Chi sbaglia paga, e su questo non ci piove. E’ anche vero però che, pur esercitando un ruolo punitivo, la detenzione deve saper offrire anche un’opportunità di recupero e di re-inserimento nella società.
Non è certo un discorso semplice quello relativo alle carceri tuttavia, è però ‘inumano’ pensare che 9 persone debbano essere ‘costrette’ a convivere in una camera che può ospitarne al massimo 5! A maggior ragione in questo momento, con lo Stato che ‘ordina’ a tutti di mantenere almeno un metro di distanza tra una persona e l’altra, per giunta senza guanti o mascherine, e condividendo per giunta un vissuto di per sé difficile e doloroso.
“Dobbiamo ragionare sulla vita, un bene essenziale”

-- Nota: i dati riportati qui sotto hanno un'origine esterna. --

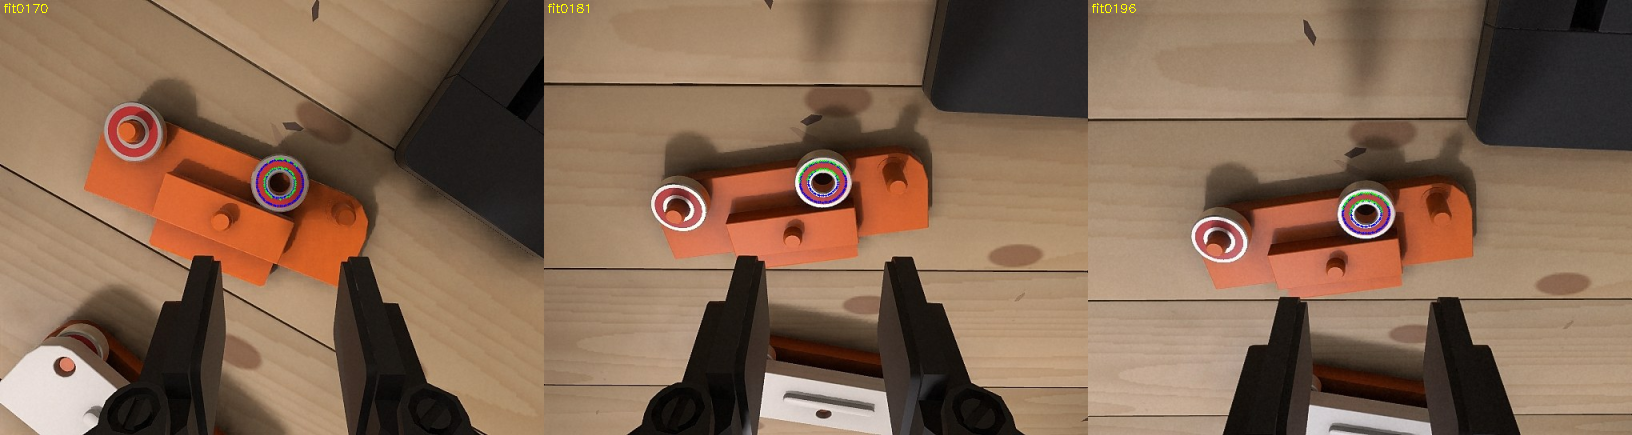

Una situazione al limite, che ha ricordato anche Papa Francesco, e che poco fa ha rilanciato il garante nazionale per i diritti dei detenuti, Mauro Palma: “Le soluzioni sono difficili ma vanno trovate. Chi ha responsabilità politica in questo momento non ha un compito facile: rispetto i tentennamenti, i dubbi, ma le soluzioni vanno trovate, è il momento che ce lo chiede. Non possiamo ragionare come abbiamo fatto finora. I dibattiti teorici sono importanti, ma ora il problema è la crudezza del bene essenziale che è la vita. E il Papa ce lo ha ricordato”.
“Urge tutelare la salute di chi vive e lavora dentro”
Come giustamente spiega il Garante dei detenuti, ”La collettività è una e non c’è una parte che può rimanere indietro per ciò che ha commesso, perché si trova dietro le sbarre. La collettività deve trovare il modo di aiutarsi reciprocamente. Questo è il primo aspetto del messaggio del Papa, in sintonia con la ricostruzione di una coesione sociale, come già aveva fatto due giorni fa dicendoci che ‘nessuno si salva da solo’. Il secondo aspetto – aggiunge ancora Palma – è il richiamo al fatto che c’è in gioco il bene della salute, che va al di là di qualunque idea si possa avere delle pene: possiamo essere divisi su tutto, ma ora si tratta di tutelare la salute delle persone detenute, di chi lavora in carcere e della collettività esterna, perché l’esplosione di una situazione in carcere avrebbe ovviamente riflessi sull’intera collettività”.
Il Papa: “Il carcere non è un mondo separato”
Quindi, conclude il Granate citando ancora il Pontefice, ”Il carcere, ci dice Francesco, non è un mondo separato, ma ci interroga tutti, perché la vicenda drammatica che stiamo vivendo ci richiama all’essere uno e non separati. Un mondo chiuso che va visto come una parte propria a cui prestare un’attenzione particolare”.